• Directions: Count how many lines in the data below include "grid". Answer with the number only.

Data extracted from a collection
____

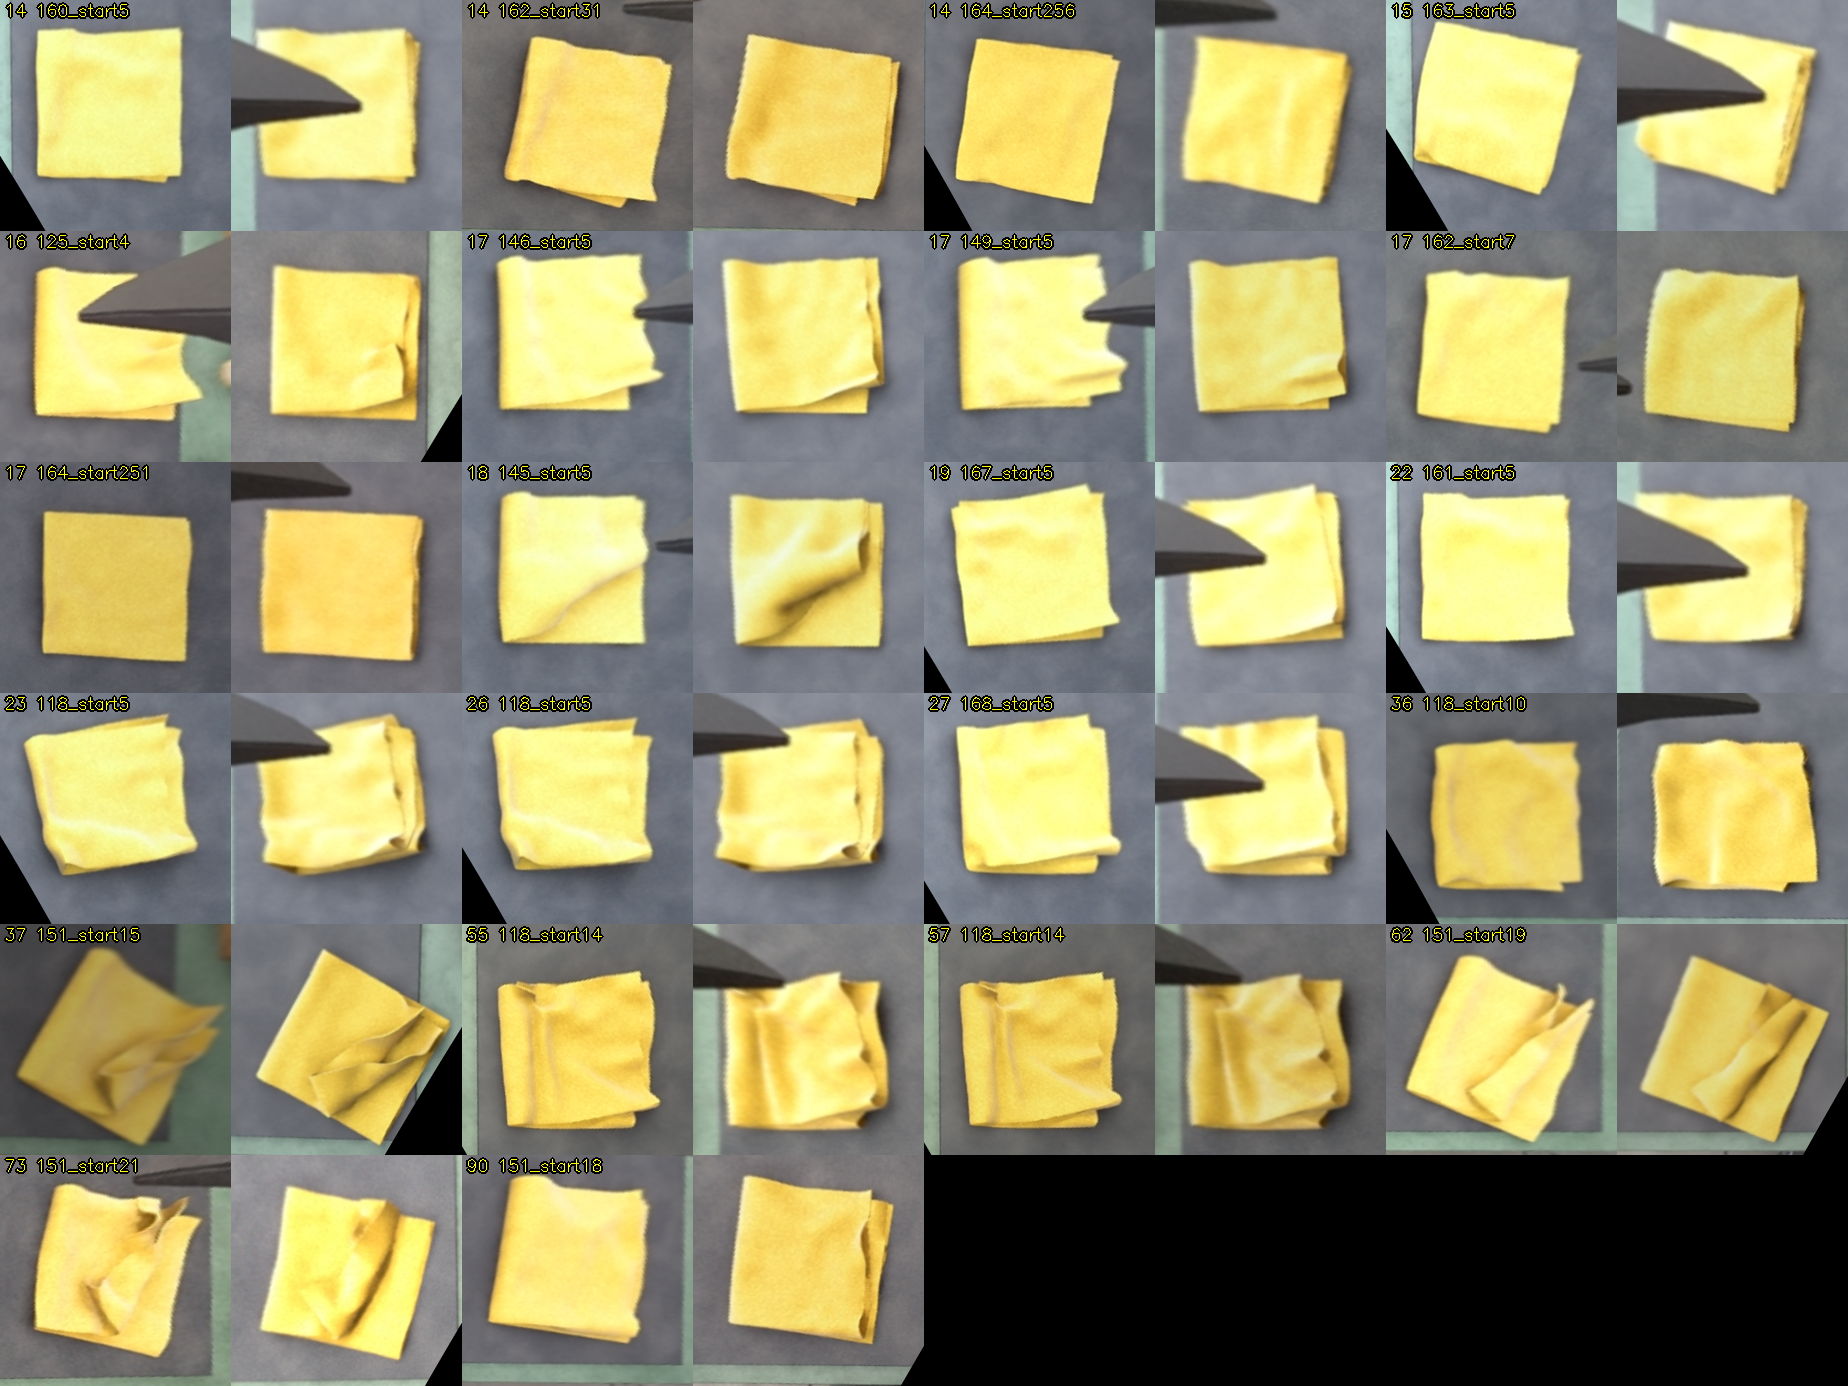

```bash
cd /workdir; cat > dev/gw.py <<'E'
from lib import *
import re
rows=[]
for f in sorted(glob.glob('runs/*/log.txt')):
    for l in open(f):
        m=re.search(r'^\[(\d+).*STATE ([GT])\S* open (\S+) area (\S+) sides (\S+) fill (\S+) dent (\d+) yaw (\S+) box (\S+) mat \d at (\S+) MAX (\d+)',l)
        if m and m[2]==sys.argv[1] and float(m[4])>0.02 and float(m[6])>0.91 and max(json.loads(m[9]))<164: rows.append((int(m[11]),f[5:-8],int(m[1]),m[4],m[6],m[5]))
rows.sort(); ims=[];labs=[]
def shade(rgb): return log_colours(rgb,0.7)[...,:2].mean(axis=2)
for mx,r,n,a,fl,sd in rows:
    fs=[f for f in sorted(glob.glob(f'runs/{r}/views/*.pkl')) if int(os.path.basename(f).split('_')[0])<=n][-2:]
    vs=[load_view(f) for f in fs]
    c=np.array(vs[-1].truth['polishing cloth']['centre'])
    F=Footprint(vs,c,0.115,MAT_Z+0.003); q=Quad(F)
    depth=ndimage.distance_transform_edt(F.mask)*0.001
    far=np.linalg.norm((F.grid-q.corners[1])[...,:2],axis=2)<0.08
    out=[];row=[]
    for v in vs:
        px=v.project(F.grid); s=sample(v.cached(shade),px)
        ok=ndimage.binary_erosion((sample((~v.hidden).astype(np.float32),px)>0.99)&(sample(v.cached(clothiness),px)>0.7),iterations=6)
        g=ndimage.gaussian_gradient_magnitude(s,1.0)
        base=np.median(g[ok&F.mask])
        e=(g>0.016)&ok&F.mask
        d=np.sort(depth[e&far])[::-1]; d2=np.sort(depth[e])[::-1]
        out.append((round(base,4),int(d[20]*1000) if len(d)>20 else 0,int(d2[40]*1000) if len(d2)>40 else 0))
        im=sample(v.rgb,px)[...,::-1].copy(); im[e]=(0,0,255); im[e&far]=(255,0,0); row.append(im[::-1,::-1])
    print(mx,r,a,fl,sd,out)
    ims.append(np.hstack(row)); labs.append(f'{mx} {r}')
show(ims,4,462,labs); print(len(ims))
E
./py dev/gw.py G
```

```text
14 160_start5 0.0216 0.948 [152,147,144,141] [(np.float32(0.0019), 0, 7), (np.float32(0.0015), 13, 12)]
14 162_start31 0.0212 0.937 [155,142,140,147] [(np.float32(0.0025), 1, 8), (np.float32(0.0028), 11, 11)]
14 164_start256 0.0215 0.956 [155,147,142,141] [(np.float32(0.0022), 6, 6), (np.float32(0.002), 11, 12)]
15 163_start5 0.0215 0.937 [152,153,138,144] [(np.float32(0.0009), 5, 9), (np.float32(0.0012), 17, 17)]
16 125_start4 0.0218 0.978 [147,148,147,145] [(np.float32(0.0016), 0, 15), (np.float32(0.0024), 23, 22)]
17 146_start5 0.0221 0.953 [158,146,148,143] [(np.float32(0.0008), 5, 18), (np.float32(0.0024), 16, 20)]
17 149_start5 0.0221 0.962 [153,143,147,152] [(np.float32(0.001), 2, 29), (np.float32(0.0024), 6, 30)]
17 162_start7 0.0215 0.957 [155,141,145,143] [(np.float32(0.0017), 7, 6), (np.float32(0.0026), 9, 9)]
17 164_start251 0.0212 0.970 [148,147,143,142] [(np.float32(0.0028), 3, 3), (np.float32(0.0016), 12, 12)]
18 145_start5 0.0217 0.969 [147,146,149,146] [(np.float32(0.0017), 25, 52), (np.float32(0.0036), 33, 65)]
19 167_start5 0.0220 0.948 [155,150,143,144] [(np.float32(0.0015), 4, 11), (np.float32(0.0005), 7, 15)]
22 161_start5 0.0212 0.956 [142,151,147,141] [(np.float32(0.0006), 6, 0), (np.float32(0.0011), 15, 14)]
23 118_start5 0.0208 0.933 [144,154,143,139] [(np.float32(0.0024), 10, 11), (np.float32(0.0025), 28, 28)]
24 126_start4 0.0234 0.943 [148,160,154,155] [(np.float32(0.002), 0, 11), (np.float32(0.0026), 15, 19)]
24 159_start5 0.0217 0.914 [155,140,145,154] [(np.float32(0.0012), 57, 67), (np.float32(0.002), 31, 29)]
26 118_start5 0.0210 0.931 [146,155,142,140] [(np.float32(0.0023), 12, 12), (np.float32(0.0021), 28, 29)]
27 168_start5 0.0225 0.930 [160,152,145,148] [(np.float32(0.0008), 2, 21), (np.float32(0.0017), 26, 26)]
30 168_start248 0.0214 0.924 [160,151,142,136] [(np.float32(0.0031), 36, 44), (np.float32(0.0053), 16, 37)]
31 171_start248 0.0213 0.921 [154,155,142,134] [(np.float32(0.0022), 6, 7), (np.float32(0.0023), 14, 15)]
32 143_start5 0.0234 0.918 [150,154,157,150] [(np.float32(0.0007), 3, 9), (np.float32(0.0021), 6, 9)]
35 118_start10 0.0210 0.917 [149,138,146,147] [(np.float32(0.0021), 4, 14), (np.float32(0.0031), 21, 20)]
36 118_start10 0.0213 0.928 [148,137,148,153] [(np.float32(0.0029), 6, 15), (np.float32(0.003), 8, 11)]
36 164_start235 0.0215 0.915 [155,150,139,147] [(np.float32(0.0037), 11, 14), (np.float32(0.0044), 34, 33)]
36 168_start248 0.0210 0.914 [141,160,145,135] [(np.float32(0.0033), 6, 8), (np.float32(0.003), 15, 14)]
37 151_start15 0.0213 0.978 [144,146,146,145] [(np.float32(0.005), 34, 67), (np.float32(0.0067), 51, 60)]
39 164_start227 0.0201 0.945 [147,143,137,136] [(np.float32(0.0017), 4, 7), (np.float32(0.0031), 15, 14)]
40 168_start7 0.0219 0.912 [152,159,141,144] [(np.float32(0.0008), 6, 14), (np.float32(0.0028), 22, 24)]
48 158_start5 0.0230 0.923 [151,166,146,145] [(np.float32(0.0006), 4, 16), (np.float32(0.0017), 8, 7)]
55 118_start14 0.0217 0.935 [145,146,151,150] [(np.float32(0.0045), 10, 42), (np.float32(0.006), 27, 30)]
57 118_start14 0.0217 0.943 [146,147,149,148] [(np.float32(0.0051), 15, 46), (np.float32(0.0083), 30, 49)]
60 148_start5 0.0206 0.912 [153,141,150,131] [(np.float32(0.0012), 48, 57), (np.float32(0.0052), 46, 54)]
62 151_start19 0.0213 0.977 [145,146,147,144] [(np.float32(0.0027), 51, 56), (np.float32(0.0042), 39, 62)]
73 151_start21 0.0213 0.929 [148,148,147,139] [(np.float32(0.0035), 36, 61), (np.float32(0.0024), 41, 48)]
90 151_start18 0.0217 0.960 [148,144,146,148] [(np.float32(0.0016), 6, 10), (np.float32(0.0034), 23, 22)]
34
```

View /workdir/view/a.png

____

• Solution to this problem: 2